I do not know how good the Russians will be about this question. There are also many other chaps who have a strong position in this matter. If my own Front Bench will listen to me they will find they have the same problem, because any Government, whether it is currently Conservative, which I am obviously not very pleased about, or whether it becomes a Labour Government as soon as may be, which of course I should be rather more pleased about, will face the same problems. I hope they will understand that we have—colonialistic or not, imperialistic or not—a very great problem to get the French, the Icelanders, the Norwegians, the Canadians and the New Zealanders to go along with us to sort out how we are to use the sea. Then I would say to the noble Lord, Lord Caradon, that we can discuss these matters with the up-coming countries, who may at some time later take over from us—and that is no problem for me —so that we can all act very sensibly about a difficult situation.

My Lords, I am obliged to the noble Baroness for having given me a few minutes.

5.56 p.m.

BARONESS TWEEDSMUIR OF BELHELVIE

My Lords, I am only too glad that the noble Lord, Lord George-Brown, contributed to the debate. He always brings a certain zest and honesty of approach, if I may say so. But I would, first of all, before dealing with the very interesting matters which have been raised to-day, congratulate the noble Lord, Lord Kennet, for having raised this subject now. It comes at a particularly good moment, when we are making the last preparations for this great Conference which will start in April in Santiago. I think we must recognise that it may very well not come to a conclusion in 1974, in which case we might have to go on and have another session in Vienna in 1975.

I am sure that every single noble Lord who has spoken this afternoon has shown how much we all agree on the importance of the 1974 Law of the Sea Conference, because the whole international community will be considering at Santiago proposals covering the regulation of some 70 per cent. of the earth's surface. The resources of the sea and the seabed are bound to provide an ever-increasing amount of the world's needs for food, raw materials and fuel. The oceans will continue to carry the great burden of international trade. Therefore, the régime which we ultimately achieve for the sea and the seabed will profoundly affect the pattern and the success of the future economic development of our own planet.

I think it was the noble Viscount, Lord Simon, and the right reverend Prelate who spoke earlier who asked whether Her Majesty's Government intended to endorse the idea that the deep-seabed and the oceans beyond national jurisdictions are the common heritage of mankind. This, we certainly do; and our proposals, which I should like to come to later, for a régime for the deep-seabed are deliberately designed to try to give effect to this principle. I would also agree, if I may say so, with the noble Lord, Lord George-Brown, that as a maritime Power of very considerable experience we have the right to give our views and to have them heard at this Conference. I would also agree that whether it is this Government or a Government formed by the Labour Party—and of course I hope it will be this Government, even after the next Election—nevertheless we shall face the problems concerning the Law of the Sea Conference for many years to come. It is because of the importance of the issues and of the interests that are at stake that, if the questions with which the Conference will have to deal cannot be clearly resolved to the satisfaction of everybody, they will very likely become a major and increasing source of international discord and, as the noble Lord, Lord Davies of Leek, said, they might even cause wars. Therefore I would say that the first aim of Her Majesty's Government at the Law of the Sea Conference will be to try to secure international agreement on a new Law of the Sea Convention. But agreement, among so many, must mean compromise. It will be impossible otherwise; and if we try to accommodate so far as we can the interests of all the States and the groups of States. I do not think that anyone in any group, or singly, can hope to achieve everything that he wants.

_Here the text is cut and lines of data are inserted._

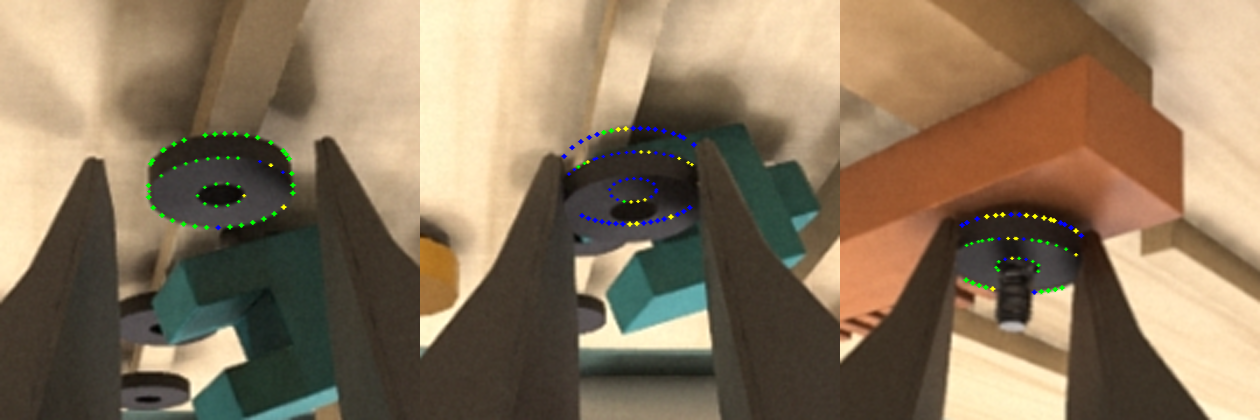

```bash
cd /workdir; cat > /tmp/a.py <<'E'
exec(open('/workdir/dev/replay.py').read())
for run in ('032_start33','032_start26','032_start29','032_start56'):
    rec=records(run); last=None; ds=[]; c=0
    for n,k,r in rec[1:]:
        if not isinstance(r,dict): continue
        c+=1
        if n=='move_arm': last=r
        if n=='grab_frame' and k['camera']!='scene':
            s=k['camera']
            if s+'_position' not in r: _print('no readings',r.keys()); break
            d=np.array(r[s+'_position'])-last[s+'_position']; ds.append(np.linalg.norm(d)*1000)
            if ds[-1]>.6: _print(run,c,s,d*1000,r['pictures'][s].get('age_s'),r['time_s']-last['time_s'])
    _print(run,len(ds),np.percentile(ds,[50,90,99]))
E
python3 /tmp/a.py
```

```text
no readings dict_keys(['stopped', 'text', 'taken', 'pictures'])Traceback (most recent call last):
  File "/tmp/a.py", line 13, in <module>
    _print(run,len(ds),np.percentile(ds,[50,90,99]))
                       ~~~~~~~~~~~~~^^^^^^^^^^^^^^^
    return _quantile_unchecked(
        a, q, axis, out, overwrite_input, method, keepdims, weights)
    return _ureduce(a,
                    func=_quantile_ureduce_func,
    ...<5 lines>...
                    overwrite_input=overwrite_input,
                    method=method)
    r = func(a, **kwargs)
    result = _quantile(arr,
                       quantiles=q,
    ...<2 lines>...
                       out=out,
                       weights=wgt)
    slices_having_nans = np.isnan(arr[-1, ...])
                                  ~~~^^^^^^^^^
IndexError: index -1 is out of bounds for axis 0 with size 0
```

I should like to say to your Lordships that we do not consider that it is wise to take too-rigid decisions now on all the questions at issue. I agree with the noble Lord, Lord Caradon, who said he hoped I would not say too much; but in deference to those who have taken part in this debate I must try to deal with the main questions. We have worked closely in the preparatory work for the Conference, and we have put forward a number of possible solutions to the problems which will confront the Conference, a point raised by the noble Viscount, Lord Simon. Copies of the summary records of the proceedings of the Seabed Committee are available in the Library of the House, and I do not intend to repeat in detail what was said there. But there are certain general questions and a certain general approach with which I should like to deal.

First, we believe that law and order should be established, respected and obeyed on and under the oceans of the world. Secondly, and no less important, we are determined to protect the value of the oceans as channels of comunication and trade. As the House knows, the most important subjects to be discussed at the Conference are the following: first, the territorial sea, including rights of navigation; secondly, the jurisdiction of coastal States over the sea and seabed; thirdly, fisheries; and fourthly, marine pollution.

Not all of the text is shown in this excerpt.